How to Reliably Test Stripe Checkout with Laravel Dusk

A client came to us a while back with a Laravel subscription app that was bleeding money. Users would go through the Stripe checkout, their card would be charged, but the app wouldn’t grant them access. Total mess. Their previous developer insisted that you couldn’t reliably test Stripe with Dusk because of the webhooks. He was wrong.

Testing payment flows isn’t optional. It’s the most critical part of the whole machine. Stripe Checkout and the Customer Portal are fantastic tools, but they work asynchronously. When a user subscribes, Stripe pings your application via a webhook to confirm the payment. If your test suite doesn’t account for that, your tests will fail every single time, making you think your code is broken when it’s really your testing setup that’s failing.

The Right Way to Test Stripe with Dusk

The core of the problem is getting the Stripe CLI to run during your Dusk test suite. Without it, Stripe has no way to forward webhooks to your local test environment. My first attempt at this was a blind spot—I treated the Stripe checkout like a simple form submission. The test would navigate to Stripe, fill in the details, submit, and then… nothing. The app’s state never updated because the webhook never arrived. A total nightmare to debug the first time.

The real fix is to manage the Stripe CLI as a background process directly within your test case. You start it before your tests run and kill it when they’re done. Simple. Trust me on this, it saves hours of headaches.
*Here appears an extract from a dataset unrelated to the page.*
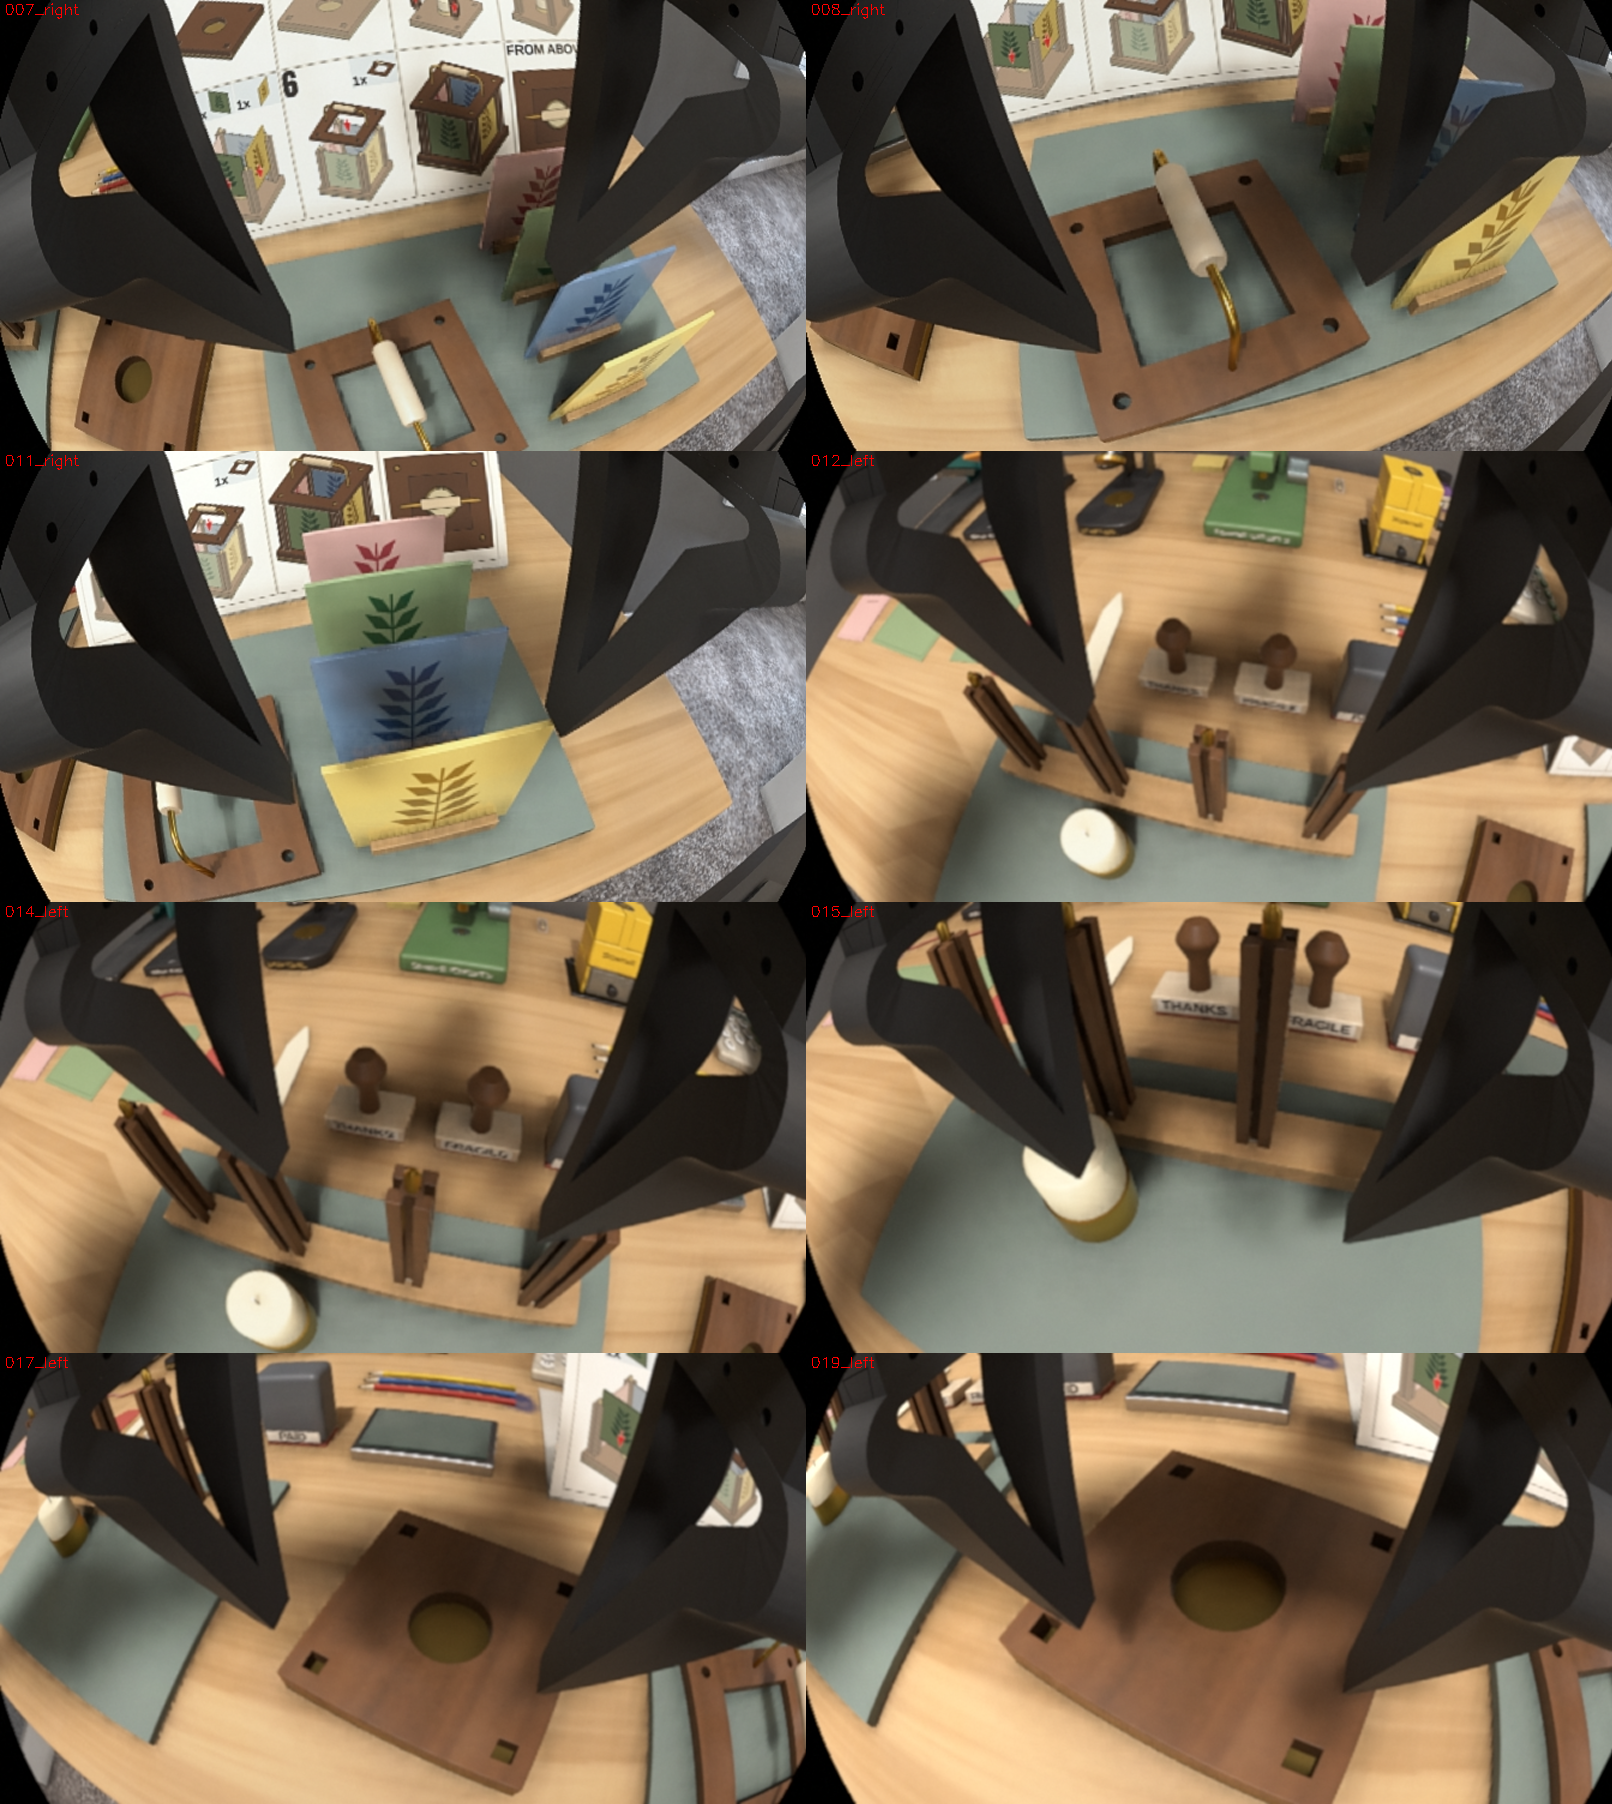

The original idea for this approach comes from a great post over at carlalexander.ca, but I’ve tweaked it for our agency’s standard practices.

namespace Tests\Browser;

use Symfony\Component\Process\Process;
use Tests\DuskTestCase;

class StripeTest extends DuskTestCase
{
    /**
     * @var Process
     */
    private $process;

    protected function setUp(): void
    {
        parent::setUp();

        // Start the Stripe CLI to listen for webhooks
        $this->process = new Process([
            'stripe', 'listen', 
            '--api-key', env('STRIPE_SECRET'), 
            '--forward-to', sprintf('%s/stripe/webhook', env('APP_URL'))
        ]);
        $this->process->start();

        // Give it a second to boot up.
        sleep(3); 
    }

    protected function tearDown(): void
    {
        parent::tearDown();

        // Stop the process
        $this->process->stop();
    }
}

Here’s the kicker: this code uses the Symfony Process component to run `stripe listen` in the background. The `setUp()` method fires it up before a test begins, and `tearDown()` shuts it down. This ensures that for every test in this class, your application can receive webhooks from Stripe, just like it would in production. The little `sleep(3)` is important; sometimes the process needs a moment to initialize properly before Dusk plows ahead.

So, What’s the Point?

Automating your payment gateway tests isn’t a “nice-to-have.” It’s fundamental. When you manually test, you’re just hoping you don’t miss anything. An automated suite gives you a repeatable guarantee that your integration works. This setup gives you a solid foundation for writing tests that cover:

  • Successful subscription creations.
  • Subscription cancellations via the customer portal.
  • Handling failed payments and the resulting webhooks.

Look, this stuff gets complicated fast. If you’re tired of debugging someone else’s mess and just want your site to work, drop my team a line. We’ve probably seen it before.

Stop skipping your payment tests because they seem too complex. A few lines of setup code are all that stands between you and a rock-solid, fully-tested billing system. Now you have no excuse.